When I began lecturing in UCD in September, I was pleasantly surprised to find nearly 30pc female students in my undergraduate classes, compared to 10pc in Cork – this is very encouraging. I hope it’s because the message is getting through that electronics is inclusive and talent is what matters. I picked up a lovely children’s book about Marie Curie in Kilkenny Design last week. It began: “When Marie Curie was a little girl, she didn’t dream of becoming a princess; she dreamt of becoming a scientist.” Role models and stories matter.

Who is your role model and why?

I am lucky to have worked with some great leaders in my time. My PhD adviser, Leon Chua, was never afraid to tackle hard problems. He dreamed big dreams and promoted blue-skies research. At more than 80 years of age, he’s still developing new ideas and encouraging younger researchers.

Gerry Wrixon, founder of the National Microelectronics Research Centre, dreamed of building a strong electronics industry in Ireland. He brought American-style postgraduate education and research to Cork, and fundamentally changed the level of ambition in the country.

John Quigley of Motorola built, from scratch, a microchip design team, which, after less than five years, had its chips in mobile phones across the world. He only picked the best people. He invested in their professional development, was relentless in getting things done and inspired them to lead the world.

What books have you read that you would recommend?

John Quigley introduced me to Execution by Bossidy, Charan and Burck – it’s a superb guide to getting things done.

Gertner’s The Idea Factory is a great read about innovation at Bell Labs – what worked and why.
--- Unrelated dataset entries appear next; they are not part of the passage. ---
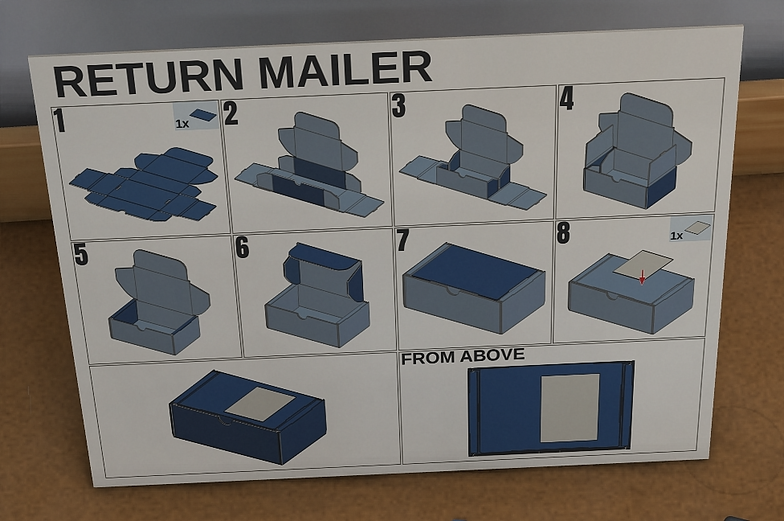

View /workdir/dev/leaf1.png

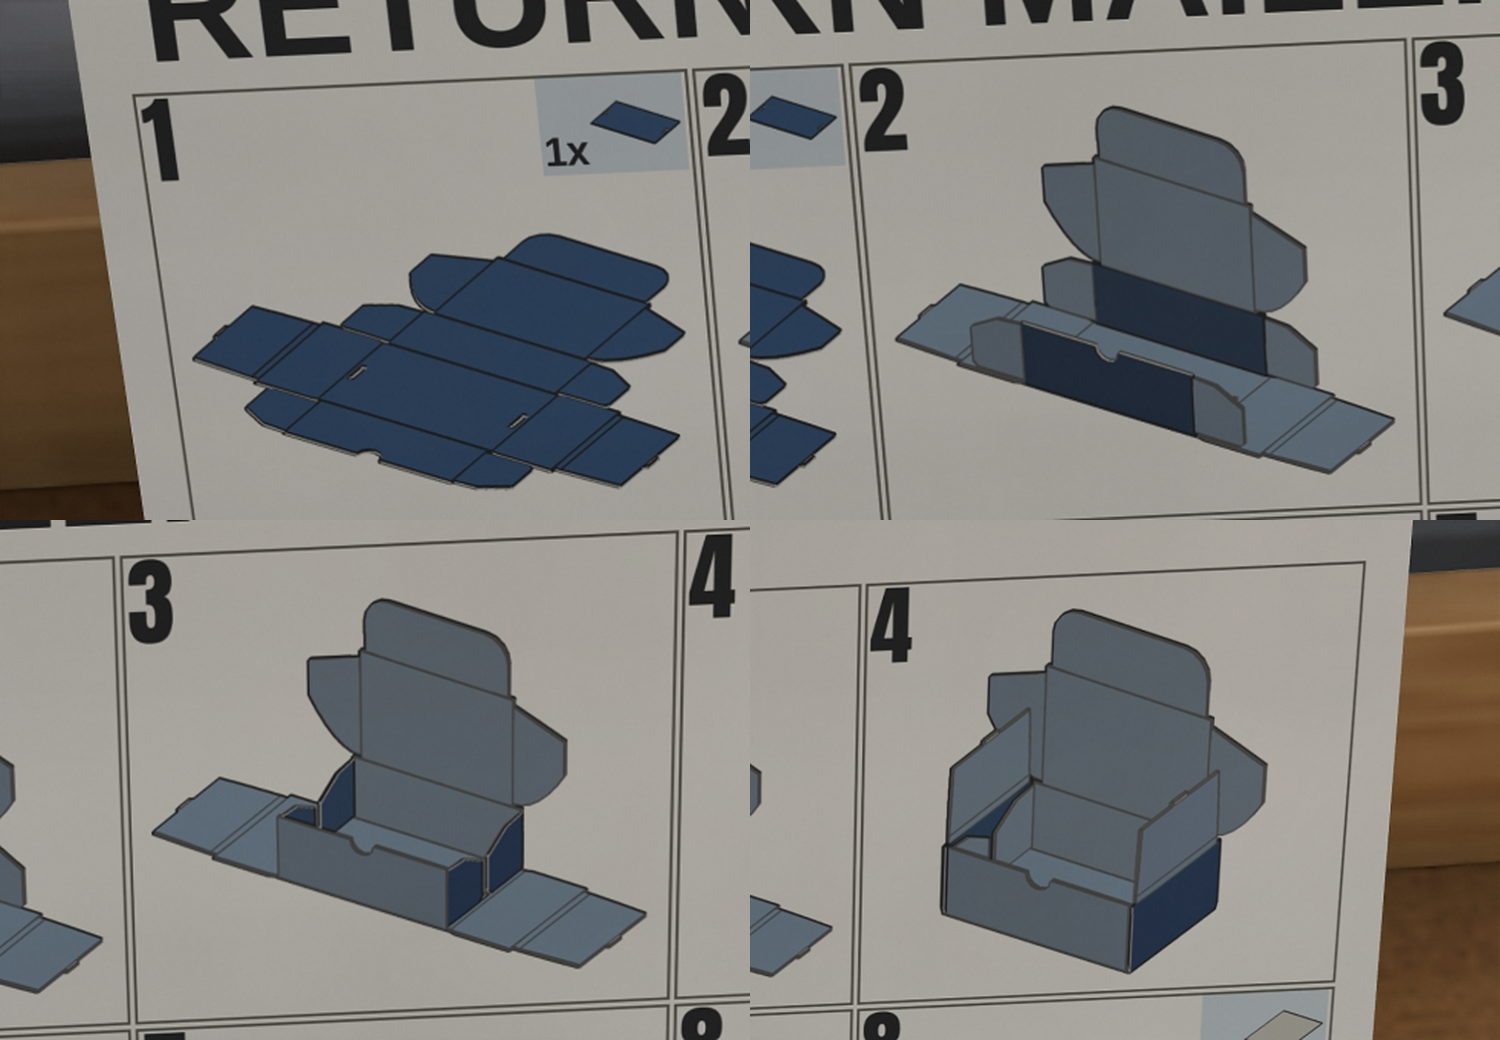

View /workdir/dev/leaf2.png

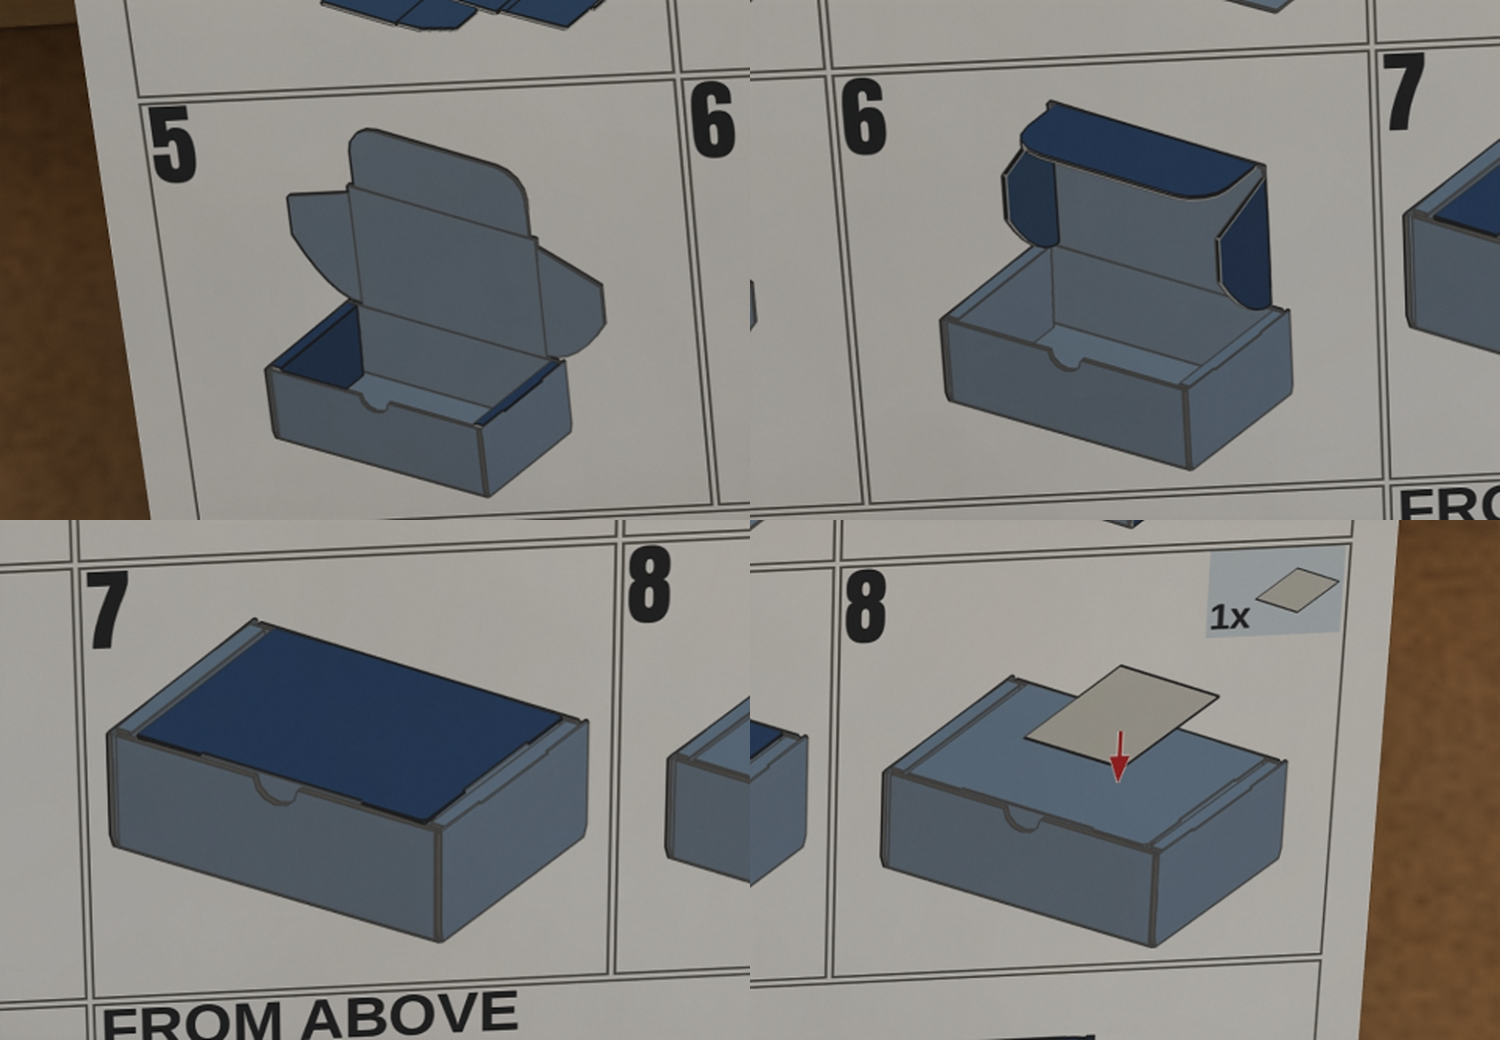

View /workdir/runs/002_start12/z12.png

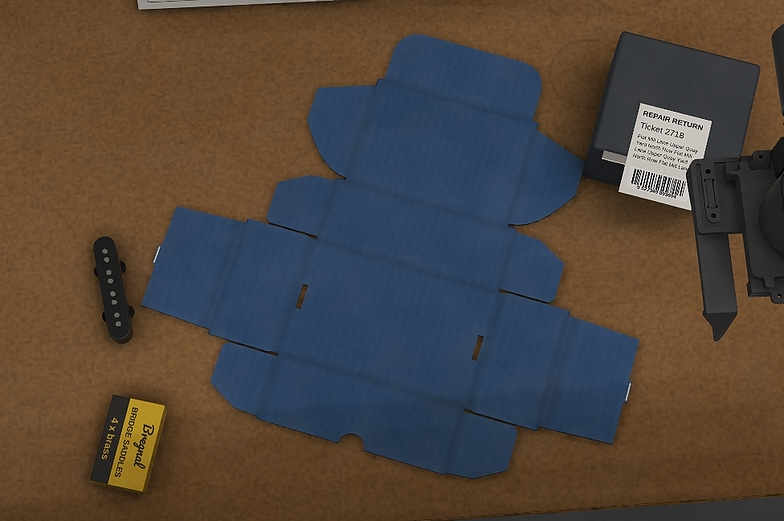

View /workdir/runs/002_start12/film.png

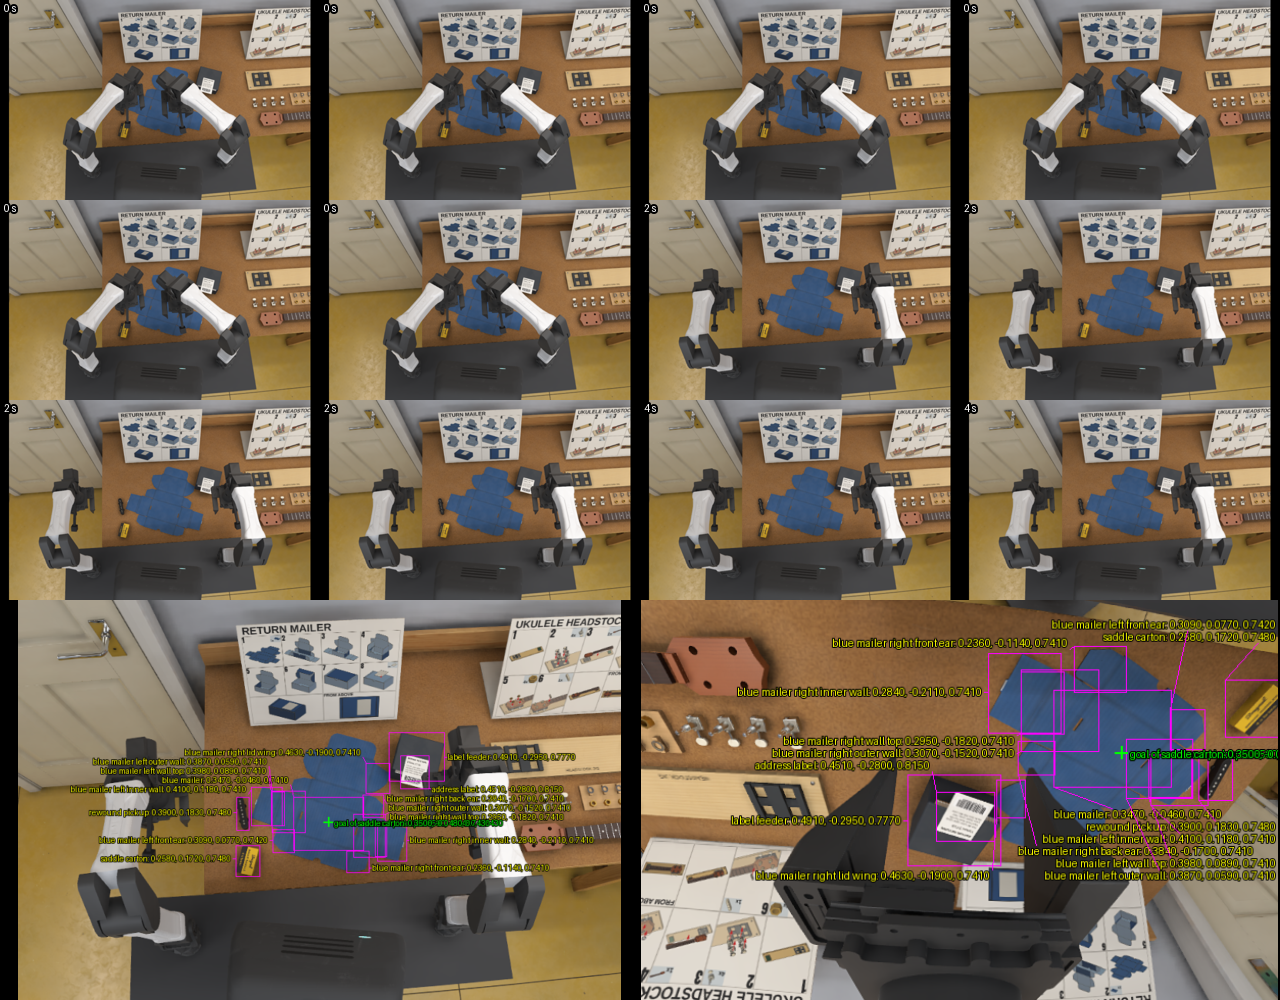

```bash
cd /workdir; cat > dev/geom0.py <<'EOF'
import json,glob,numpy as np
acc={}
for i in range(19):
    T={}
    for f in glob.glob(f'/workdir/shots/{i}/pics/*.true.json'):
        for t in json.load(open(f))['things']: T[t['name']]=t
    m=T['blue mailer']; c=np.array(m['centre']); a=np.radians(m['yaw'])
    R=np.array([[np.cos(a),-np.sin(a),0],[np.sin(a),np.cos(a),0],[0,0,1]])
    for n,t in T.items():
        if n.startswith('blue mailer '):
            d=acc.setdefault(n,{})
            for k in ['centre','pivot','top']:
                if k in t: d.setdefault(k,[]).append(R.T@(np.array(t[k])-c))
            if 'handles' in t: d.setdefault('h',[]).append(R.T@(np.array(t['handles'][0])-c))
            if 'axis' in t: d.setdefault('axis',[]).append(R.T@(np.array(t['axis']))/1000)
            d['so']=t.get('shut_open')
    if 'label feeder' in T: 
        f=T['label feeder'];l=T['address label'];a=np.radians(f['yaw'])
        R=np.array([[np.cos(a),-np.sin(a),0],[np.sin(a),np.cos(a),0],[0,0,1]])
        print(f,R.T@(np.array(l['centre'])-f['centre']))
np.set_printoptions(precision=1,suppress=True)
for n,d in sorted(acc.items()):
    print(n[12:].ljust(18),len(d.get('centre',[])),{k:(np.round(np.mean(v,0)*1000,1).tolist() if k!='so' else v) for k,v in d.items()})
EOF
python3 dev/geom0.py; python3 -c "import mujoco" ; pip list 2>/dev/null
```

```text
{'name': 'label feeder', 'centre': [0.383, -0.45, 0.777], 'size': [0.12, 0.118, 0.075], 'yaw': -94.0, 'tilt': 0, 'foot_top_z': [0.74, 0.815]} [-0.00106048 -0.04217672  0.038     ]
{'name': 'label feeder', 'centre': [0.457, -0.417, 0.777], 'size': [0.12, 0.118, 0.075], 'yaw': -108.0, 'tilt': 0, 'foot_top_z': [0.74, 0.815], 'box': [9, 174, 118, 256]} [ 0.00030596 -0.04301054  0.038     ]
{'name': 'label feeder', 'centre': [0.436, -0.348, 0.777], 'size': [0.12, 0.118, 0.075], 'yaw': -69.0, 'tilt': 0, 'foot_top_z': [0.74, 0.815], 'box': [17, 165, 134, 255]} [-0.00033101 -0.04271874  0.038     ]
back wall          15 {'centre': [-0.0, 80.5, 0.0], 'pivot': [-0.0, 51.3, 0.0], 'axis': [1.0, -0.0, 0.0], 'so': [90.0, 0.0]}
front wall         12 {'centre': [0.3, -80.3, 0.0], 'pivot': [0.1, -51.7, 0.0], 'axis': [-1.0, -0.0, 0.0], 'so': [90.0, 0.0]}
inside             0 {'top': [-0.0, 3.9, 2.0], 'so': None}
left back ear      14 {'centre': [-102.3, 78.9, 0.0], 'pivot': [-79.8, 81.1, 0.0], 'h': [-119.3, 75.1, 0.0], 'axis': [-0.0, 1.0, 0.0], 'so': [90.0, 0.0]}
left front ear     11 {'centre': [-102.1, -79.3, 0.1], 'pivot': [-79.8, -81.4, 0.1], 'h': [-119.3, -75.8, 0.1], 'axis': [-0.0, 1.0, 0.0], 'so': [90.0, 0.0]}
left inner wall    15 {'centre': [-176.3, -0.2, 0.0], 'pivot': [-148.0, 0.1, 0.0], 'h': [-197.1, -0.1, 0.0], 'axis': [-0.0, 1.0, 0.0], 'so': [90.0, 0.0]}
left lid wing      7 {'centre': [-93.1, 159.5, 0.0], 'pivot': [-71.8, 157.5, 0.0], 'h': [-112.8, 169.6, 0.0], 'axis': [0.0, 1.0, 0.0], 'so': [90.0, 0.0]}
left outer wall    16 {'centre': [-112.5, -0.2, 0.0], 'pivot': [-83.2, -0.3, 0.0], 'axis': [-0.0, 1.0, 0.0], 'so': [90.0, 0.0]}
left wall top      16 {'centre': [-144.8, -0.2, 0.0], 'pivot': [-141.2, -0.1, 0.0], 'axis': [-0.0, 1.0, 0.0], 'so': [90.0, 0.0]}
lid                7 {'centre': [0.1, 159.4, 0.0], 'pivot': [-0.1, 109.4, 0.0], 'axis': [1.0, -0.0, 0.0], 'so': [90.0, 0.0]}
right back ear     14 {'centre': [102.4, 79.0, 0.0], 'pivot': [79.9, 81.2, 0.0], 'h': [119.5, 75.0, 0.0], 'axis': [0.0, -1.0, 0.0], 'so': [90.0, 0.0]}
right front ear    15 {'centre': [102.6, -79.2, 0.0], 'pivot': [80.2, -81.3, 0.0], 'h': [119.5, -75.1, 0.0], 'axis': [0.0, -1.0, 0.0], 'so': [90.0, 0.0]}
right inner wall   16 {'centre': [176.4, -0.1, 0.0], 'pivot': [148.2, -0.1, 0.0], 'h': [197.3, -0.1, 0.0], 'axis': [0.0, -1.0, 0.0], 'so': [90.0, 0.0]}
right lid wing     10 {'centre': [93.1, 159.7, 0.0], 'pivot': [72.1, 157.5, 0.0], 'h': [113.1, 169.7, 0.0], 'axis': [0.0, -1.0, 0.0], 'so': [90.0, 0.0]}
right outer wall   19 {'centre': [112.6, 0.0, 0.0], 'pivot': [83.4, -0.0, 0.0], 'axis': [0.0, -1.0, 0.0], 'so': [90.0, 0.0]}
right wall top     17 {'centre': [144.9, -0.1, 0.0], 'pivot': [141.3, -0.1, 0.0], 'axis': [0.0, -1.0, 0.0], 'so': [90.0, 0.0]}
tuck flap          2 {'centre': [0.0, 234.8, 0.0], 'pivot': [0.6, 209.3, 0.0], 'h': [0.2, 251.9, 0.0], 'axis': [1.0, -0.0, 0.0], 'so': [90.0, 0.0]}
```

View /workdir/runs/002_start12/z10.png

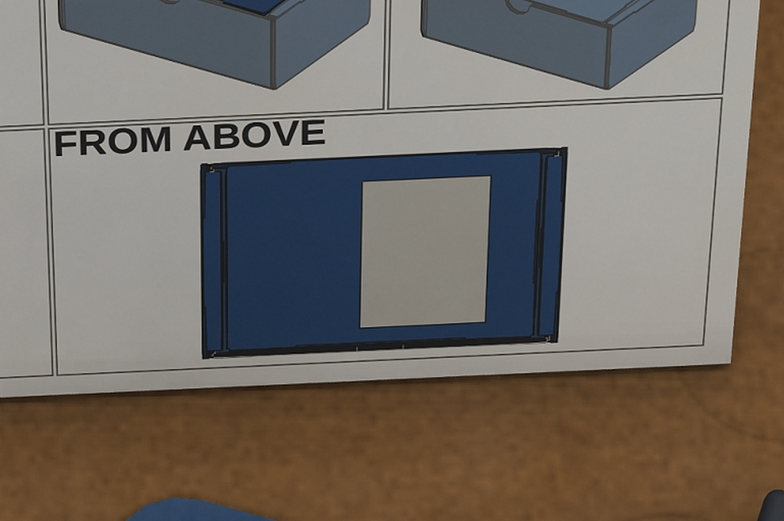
More recently, I was moved by Schmidt and Rosenberg’s How Google Works and Ford’s Rise of the Robots. The latter two pose fundamental questions for educators and for society. How are we to educate people for gainful employment in a world that is becoming increasingly automated, and where intrinsically human qualities such as creativity and social interaction are all that will give us a competitive advantage in the long run?

What are the essential tools and resources that get you through the working week?

I would be lost without my diary and my wife. The diary makes sure I’m in the right place at the right time. My wife, a medical doctor, is my one-person pit crew.